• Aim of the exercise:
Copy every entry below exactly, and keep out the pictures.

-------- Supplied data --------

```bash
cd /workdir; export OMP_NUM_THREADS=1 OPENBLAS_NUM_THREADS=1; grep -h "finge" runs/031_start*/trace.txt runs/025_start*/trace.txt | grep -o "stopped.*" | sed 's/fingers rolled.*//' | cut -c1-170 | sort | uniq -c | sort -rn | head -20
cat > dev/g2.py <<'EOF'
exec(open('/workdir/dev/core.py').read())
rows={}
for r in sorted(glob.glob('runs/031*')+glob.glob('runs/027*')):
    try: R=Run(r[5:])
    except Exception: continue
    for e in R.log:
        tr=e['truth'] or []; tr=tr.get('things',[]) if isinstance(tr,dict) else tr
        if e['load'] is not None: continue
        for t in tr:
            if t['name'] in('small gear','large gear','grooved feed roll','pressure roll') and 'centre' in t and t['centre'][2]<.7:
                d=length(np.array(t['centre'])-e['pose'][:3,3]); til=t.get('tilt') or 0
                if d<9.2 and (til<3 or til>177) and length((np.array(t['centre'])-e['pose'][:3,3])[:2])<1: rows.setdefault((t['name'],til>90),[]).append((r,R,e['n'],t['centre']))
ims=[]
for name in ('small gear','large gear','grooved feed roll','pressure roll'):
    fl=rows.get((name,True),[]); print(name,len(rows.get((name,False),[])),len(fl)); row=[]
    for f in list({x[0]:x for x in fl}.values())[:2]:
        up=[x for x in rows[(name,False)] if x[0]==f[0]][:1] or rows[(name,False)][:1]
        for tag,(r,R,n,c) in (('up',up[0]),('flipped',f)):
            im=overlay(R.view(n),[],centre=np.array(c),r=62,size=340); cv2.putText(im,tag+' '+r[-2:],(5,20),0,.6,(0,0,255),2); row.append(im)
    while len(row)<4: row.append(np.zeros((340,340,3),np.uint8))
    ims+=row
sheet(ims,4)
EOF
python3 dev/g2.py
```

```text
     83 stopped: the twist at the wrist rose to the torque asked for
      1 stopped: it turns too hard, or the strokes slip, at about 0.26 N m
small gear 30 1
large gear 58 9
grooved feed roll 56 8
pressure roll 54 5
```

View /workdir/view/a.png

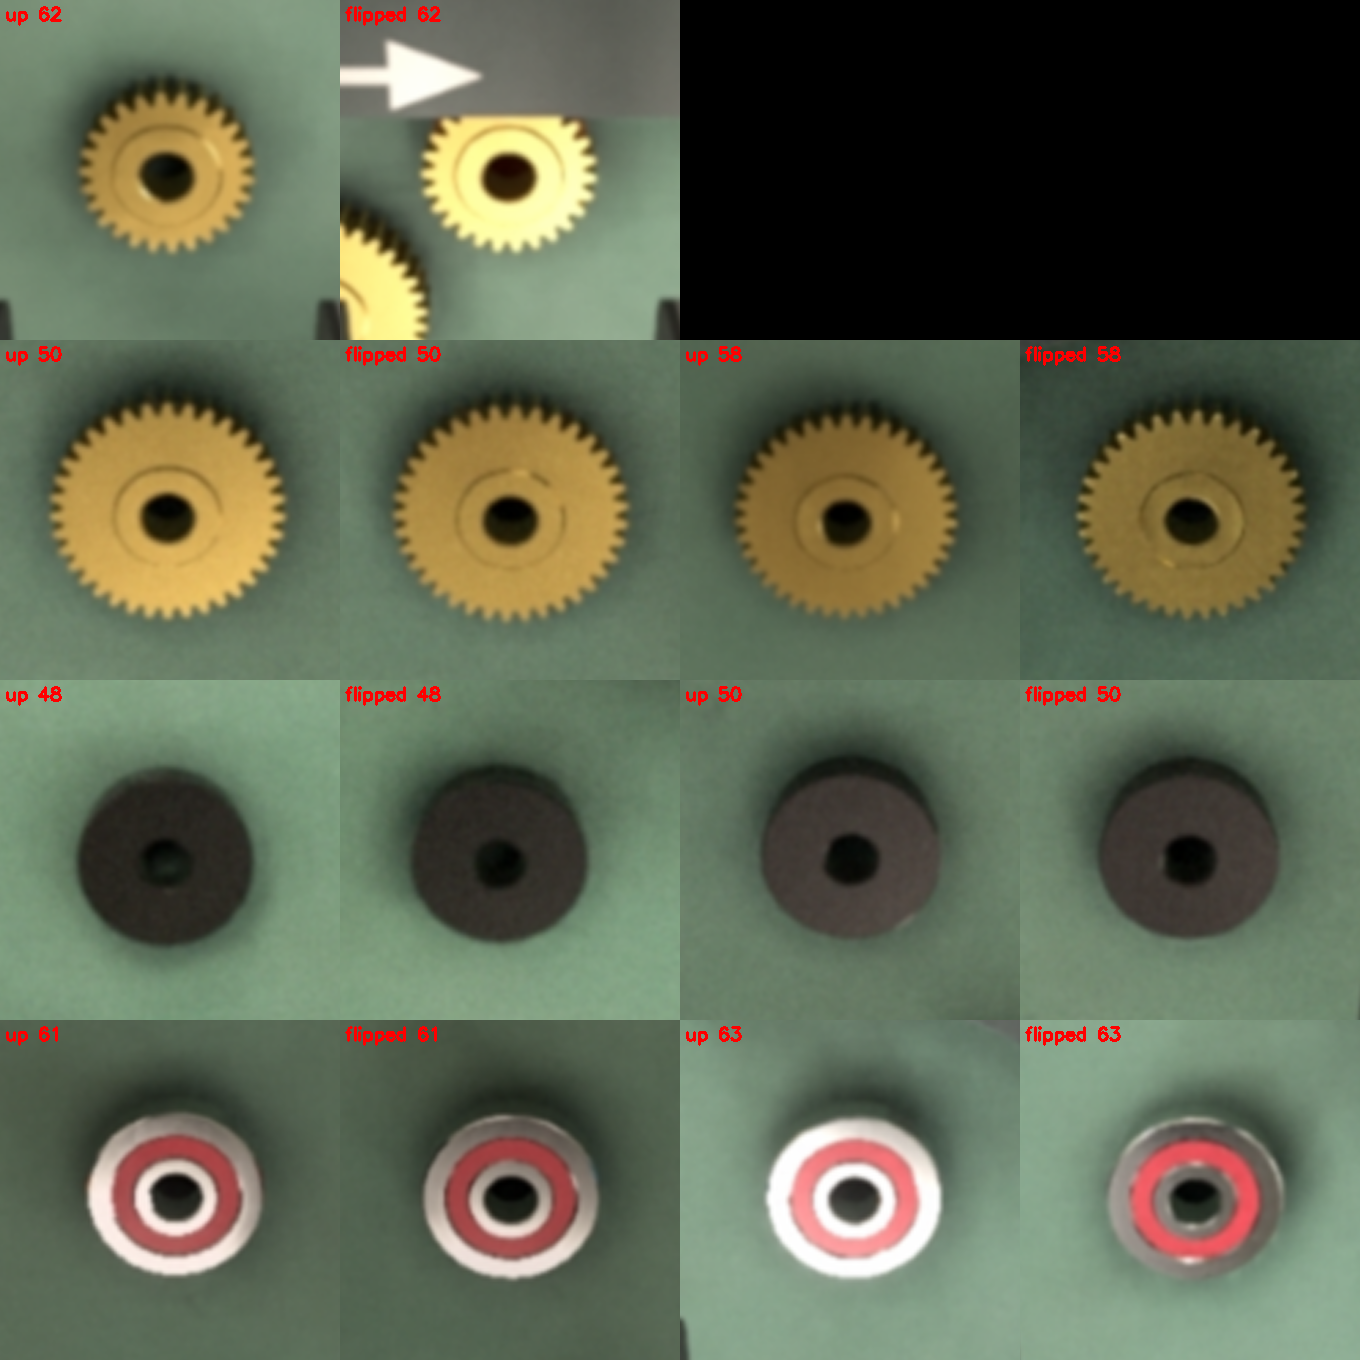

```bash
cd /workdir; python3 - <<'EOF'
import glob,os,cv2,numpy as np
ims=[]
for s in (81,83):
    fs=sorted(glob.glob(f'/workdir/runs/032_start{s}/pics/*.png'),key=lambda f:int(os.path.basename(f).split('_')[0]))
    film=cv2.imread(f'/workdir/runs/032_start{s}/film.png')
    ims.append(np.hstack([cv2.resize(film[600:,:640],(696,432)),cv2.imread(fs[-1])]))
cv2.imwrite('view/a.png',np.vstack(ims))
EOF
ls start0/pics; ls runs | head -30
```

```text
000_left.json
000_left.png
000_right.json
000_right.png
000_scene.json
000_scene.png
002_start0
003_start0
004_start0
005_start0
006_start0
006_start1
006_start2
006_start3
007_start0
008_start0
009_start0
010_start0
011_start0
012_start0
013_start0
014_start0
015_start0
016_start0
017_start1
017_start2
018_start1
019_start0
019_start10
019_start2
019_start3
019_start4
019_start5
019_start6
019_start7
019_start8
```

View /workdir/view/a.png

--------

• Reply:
```bash
cd /workdir; export OMP_NUM_THREADS=1 OPENBLAS_NUM_THREADS=1; grep -h "finge" runs/031_start*/trace.txt runs/025_start*/trace.txt | grep -o "stopped.*" | sed 's/fingers rolled.*//' | cut -c1-170 | sort | uniq -c | sort -rn | head -20
cat > dev/g2.py <<'EOF'
exec(open('/workdir/dev/core.py').read())
rows={}
for r in sorted(glob.glob('runs/031*')+glob.glob('runs/027*')):
    try: R=Run(r[5:])
    except Exception: continue
    for e in R.log:
        tr=e['truth'] or []; tr=tr.get('things',[]) if isinstance(tr,dict) else tr
        if e['load'] is not None: continue
        for t in tr:
            if t['name'] in('small gear','large gear','grooved feed roll','pressure roll') and 'centre' in t and t['centre'][2]<.7:
                d=length(np.array(t['centre'])-e['pose'][:3,3]); til=t.get('tilt') or 0
                if d<9.2 and (til<3 or til>177) and length((np.array(t['centre'])-e['pose'][:3,3])[:2])<1: rows.setdefault((t['name'],til>90),[]).append((r,R,e['n'],t['centre']))
ims=[]
for name in ('small gear','large gear','grooved feed roll','pressure roll'):
    fl=rows.get((name,True),[]); print(name,len(rows.get((name,False),[])),len(fl)); row=[]
    for f in list({x[0]:x for x in fl}.values())[:2]:
        up=[x for x in rows[(name,False)] if x[0]==f[0]][:1] or rows[(name,False)][:1]
        for tag,(r,R,n,c) in (('up',up[0]),('flipped',f)):
            im=overlay(R.view(n),[],centre=np.array(c),r=62,size=340); cv2.putText(im,tag+' '+r[-2:],(5,20),0,.6,(0,0,255),2); row.append(im)
    while len(row)<4: row.append(np.zeros((340,340,3),np.uint8))
    ims+=row
sheet(ims,4)
EOF
python3 dev/g2.py
```

```text
     83 stopped: the twist at the wrist rose to the torque asked for
      1 stopped: it turns too hard, or the strokes slip, at about 0.26 N m
small gear 30 1
large gear 58 9
grooved feed roll 56 8
pressure roll 54 5
```

View /workdir/view/a.png


```bash
cd /workdir; python3 - <<'EOF'
import glob,os,cv2,numpy as np
ims=[]
for s in (81,83):
    fs=sorted(glob.glob(f'/workdir/runs/032_start{s}/pics/*.png'),key=lambda f:int(os.path.basename(f).split('_')[0]))
    film=cv2.imread(f'/workdir/runs/032_start{s}/film.png')
    ims.append(np.hstack([cv2.resize(film[600:,:640],(696,432)),cv2.imread(fs[-1])]))
cv2.imwrite('view/a.png',np.vstack(ims))
EOF
ls start0/pics; ls runs | head -30
```

```text
000_left.json
000_left.png
000_right.json
000_right.png
000_scene.json
000_scene.png
002_start0
003_start0
004_start0
005_start0
006_start0
006_start1
006_start2
006_start3
007_start0
008_start0
009_start0
010_start0
011_start0
012_start0
013_start0
014_start0
015_start0
016_start0
017_start1
017_start2
018_start1
019_start0
019_start10
019_start2
019_start3
019_start4
019_start5
019_start6
019_start7
019_start8
```

View /workdir/view/a.png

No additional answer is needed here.